En effet, Heller relève que « la logocratie – le pouvoir de la langue – jouit d'une force monstrueuse, à laquelle il est particulièrement difficile de résister. On assiste à une substitution des mots, du sens, de la réalité » (p.303). Gérard Conio note que « les séquences vides et répétitives de la "langue de bois" dont la force expressive est d'autant plus grande que le sens en est nul ressemblent à des formules conjuratoires. (...) La vigueur de la forme remplace le vide de sens. »(3). Aujourd'hui, on nous parle de résistance pour désigner un parti confessionnel ayant le privilège exclusif de s'armer en violation du monopole étatique et qui assoit sa mainmise sur le pays. On surenchérit à propos de Palestine, de victoires divines, d'intransigeance face aux petits et grands Satans pour embellir le cynisme géopolitique sur les tables de négociation et les rêves d'empire. On nous parle de saints, alors qu'il s'agit de personnes faisant l'objet d'un mandat d'arrêt devant un tribunal à caractère international. Dans un régime voisin, on nous parle même de laïcité pour enjoliver un système confessionnel, « minoritariste » et discriminatoire à l'encontre de la majorité de la population.

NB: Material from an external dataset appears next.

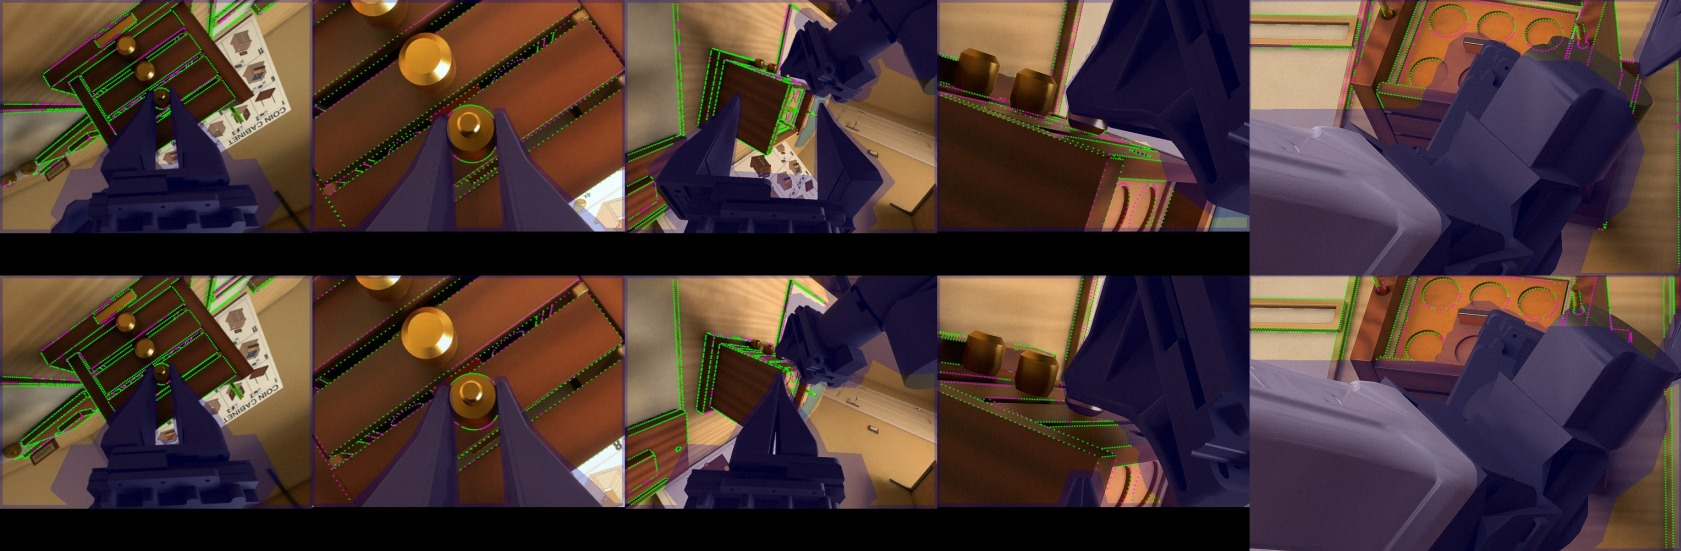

 Avec ce type de langage, André Siniavski remarque que « environné de mots boursouflés, l'homme vit dans une sorte de monde imaginaire (...). La langue ne reflète pas la réalité, elle s'y substitue »(4).

2.- Selon Heller, « la langue est une arme capitale, la plus puissante pour un État qui vise à transformer l'homme » (p. 274). Grâce à un certain discours, l'alliance indéfectible entre une dictature théocratique et une dictature minoritariste veut progressivement créer, à l'instar de l'homo sovieticus, mais sur d'autres bases, l'homo wilayat faqihus-minoritarus. Ce dernier ne doit pas perdre son temps à se divertir dans les boîtes de nuit. Par ailleurs, dans les décisions importantes, notamment avant de sacrifier ses enfants dans une guerre, il ne doit pas se fier à son intellect, ni à la science, ni à son niveau académique, mais il doit revenir à ses jurisconsultes et suivre l'avis conforme du guide religieux suprême. La boucle est bouclée : « L'État détermine la signification des mots, il décide de leur emploi (...) Toute tentative d'échapper au cercle, de parler une autre langue, de comprendre ce qui, compte tenu de votre grade, vous est fermé, devient un crime. » (Heller, p. 275).

3.- Heller souligne un autre privilège linguistique : « L'autorité écrasante, indiscutable de la parole du guide vient, pour l'essentiel, de ce que le guide a le droit de désigner l'ennemi. (...) Le mot qui nomme l'ennemi doit être "frappant", se fixer facilement dans les mémoires et contenir, dans sa sonorité même, une critique, un blâme ; il doit toujours être vague, de manière à englober tous ceux qui, à un moment ou à un autre, ont le tort de déplaire au guide. » (p. 285). Le discours idéologique peut stigmatiser l'adversaire comme traître (agent d'Israël ou de l'Occident), ou créer la qualification de « takfiri » et la généraliser (« milieu d'accueil du terrorisme »), ou même combiner les deux catégories puis appeler à une guerre préventive. Le tout sur fond de rhétorique confessionnelle et alarmiste qui ravive les instincts haineux aussi bien d'une prétendue revanche historique que d'une contre- vengeance. En réalité, derrière ces accusations, il faut déceler un soutien total à un régime tyrannique, une participation massive au massacre d'un peuple et le maintien de la jonction entre les différentes parties du croissant confessionnel.

Face à cette novlangue imposée, il est impératif de libérer le langage de ses maux en rendant aux mots leur vrai sens.

« Cette cage des mots il faudra que j'en sorte
Je bats avec mes poings ces murs qui m'ont menti
Des mots des mots autour de ma jeunesse morte. »(5).

(1) Court traité de soviétologie, in : Présent soviétique et passé russe, 1976, p.210.
(2) La machine et les rouages, La formation de l'homme soviétique, 2e éd., Gallimard, 1994, p. 274.
(3) L'art contre les masses, Esthétiques et idéologies de la modernité, L'âge d'homme, 2003, p. 146.
(4) La civilisation soviétique, Albin Michel, 1989, p. 263
(5) Aragon (Louis), Le roman inachevé, 1956.